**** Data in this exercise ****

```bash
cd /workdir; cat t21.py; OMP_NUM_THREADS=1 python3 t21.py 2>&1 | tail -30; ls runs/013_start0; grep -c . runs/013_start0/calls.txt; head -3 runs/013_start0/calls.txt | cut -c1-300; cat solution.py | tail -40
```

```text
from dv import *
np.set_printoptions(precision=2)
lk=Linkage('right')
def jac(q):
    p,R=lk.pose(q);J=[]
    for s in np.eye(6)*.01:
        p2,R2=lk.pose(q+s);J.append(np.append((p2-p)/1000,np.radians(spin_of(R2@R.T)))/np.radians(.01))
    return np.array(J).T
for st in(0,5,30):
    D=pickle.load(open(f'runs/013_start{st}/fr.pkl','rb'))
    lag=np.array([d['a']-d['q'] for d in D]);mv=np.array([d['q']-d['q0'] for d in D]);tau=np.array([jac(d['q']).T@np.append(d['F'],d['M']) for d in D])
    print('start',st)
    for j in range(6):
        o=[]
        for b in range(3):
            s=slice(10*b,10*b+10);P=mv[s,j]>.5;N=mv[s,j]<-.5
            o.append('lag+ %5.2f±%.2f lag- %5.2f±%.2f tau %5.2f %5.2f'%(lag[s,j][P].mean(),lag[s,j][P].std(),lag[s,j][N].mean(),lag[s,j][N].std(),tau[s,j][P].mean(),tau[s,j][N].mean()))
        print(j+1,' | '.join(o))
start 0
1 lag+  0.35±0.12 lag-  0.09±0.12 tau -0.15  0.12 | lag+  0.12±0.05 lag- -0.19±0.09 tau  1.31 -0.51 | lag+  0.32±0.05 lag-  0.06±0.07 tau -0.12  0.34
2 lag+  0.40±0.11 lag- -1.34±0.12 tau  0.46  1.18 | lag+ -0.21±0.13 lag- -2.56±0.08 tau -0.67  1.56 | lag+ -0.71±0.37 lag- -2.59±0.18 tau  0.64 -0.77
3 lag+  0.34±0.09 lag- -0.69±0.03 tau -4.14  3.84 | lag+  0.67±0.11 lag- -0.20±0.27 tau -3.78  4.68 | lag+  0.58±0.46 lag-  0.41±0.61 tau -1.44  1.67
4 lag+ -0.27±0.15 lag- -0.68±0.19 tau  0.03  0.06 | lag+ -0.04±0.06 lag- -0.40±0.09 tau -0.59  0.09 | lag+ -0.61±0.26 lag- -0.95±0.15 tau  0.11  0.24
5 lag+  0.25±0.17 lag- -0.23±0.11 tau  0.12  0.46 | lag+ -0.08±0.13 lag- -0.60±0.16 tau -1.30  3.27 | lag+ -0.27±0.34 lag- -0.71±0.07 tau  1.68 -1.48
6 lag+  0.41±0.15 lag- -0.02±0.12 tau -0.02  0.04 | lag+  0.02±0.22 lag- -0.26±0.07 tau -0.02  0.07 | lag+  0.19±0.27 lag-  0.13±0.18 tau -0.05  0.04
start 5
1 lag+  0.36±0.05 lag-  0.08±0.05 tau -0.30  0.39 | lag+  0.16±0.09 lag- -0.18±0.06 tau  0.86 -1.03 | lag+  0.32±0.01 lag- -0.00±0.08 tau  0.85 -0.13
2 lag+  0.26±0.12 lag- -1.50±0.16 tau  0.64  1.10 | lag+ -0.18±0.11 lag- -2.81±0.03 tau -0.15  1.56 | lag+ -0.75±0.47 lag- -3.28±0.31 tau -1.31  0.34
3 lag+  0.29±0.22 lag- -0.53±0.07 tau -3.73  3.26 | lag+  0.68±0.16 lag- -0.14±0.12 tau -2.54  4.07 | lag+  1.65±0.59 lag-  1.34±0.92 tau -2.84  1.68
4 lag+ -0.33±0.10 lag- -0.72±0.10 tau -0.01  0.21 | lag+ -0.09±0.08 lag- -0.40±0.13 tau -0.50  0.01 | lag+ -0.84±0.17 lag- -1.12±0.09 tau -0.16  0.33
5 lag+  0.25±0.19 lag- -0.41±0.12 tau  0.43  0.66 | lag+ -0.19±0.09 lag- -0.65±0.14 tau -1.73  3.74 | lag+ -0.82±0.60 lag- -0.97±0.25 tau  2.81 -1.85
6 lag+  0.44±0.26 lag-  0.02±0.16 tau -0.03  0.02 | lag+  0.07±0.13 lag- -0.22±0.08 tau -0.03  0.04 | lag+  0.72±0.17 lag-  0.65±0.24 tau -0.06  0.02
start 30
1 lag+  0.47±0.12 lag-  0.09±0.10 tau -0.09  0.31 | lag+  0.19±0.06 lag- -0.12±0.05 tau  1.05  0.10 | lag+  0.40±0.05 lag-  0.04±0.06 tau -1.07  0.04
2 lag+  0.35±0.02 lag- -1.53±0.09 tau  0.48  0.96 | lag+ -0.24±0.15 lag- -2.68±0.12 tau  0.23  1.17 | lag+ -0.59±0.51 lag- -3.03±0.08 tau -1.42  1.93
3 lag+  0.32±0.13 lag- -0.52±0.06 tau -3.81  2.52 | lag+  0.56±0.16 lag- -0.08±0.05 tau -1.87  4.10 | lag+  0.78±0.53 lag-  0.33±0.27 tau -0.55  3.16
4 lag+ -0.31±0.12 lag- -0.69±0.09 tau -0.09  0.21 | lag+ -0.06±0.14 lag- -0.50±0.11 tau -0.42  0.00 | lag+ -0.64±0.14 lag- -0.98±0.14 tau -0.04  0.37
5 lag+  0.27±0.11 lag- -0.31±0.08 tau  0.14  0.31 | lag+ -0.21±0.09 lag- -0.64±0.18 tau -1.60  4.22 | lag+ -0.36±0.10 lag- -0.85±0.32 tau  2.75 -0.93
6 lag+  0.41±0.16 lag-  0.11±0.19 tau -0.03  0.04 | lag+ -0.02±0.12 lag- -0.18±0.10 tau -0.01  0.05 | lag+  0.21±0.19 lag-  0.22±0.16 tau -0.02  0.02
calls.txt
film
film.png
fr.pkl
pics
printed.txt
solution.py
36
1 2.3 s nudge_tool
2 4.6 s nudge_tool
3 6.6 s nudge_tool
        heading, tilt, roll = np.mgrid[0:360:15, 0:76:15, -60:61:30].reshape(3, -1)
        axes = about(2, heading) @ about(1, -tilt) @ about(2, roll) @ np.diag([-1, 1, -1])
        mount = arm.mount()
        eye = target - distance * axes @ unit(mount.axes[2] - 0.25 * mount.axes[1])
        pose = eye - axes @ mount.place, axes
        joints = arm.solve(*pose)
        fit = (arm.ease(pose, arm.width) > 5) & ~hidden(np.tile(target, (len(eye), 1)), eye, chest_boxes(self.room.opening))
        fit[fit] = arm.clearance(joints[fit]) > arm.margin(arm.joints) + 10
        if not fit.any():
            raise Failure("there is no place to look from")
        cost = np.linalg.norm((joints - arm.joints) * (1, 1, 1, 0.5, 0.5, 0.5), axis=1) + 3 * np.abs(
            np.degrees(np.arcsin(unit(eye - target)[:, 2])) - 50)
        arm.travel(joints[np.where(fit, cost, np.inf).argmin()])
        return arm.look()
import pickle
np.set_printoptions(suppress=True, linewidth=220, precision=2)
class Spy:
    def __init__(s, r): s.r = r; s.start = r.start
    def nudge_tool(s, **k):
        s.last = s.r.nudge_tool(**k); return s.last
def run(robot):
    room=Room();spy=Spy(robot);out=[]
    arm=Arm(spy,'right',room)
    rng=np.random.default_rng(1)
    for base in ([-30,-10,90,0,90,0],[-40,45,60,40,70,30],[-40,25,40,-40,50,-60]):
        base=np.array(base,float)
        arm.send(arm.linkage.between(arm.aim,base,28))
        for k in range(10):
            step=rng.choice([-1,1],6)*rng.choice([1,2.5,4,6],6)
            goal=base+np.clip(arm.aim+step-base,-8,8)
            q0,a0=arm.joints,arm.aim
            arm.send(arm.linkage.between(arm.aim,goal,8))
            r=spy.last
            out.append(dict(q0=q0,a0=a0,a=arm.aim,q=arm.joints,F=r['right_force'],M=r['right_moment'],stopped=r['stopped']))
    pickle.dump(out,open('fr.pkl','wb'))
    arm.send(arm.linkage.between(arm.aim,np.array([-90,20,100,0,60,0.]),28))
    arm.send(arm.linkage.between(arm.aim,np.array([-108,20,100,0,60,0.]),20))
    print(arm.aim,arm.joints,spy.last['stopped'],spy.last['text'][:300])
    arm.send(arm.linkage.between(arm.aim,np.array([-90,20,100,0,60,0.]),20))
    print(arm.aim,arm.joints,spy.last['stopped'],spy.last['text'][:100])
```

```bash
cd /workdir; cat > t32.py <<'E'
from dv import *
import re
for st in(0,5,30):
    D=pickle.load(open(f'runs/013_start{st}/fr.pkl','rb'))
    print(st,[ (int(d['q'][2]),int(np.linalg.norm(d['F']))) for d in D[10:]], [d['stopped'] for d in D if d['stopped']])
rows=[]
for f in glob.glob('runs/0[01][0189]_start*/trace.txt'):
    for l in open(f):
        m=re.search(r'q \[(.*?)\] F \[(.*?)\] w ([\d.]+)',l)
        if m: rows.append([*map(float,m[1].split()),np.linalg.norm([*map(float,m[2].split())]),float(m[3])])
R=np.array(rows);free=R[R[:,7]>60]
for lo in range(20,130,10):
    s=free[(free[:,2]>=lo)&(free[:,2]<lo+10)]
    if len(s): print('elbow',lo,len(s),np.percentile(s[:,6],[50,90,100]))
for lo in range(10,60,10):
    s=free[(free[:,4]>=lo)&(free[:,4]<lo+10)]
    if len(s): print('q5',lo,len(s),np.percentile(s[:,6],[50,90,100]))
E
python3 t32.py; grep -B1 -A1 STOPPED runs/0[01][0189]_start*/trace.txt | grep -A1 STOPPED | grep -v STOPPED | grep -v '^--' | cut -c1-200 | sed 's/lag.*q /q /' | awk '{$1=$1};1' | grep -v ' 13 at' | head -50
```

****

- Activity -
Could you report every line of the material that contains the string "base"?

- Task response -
    for base in ([-30,-10,90,0,90,0],[-40,45,60,40,70,30],[-40,25,40,-40,50,-60]):
        base=np.array(base,float)
        arm.send(arm.linkage.between(arm.aim,base,28))
            goal=base+np.clip(arm.aim+step-base,-8,8)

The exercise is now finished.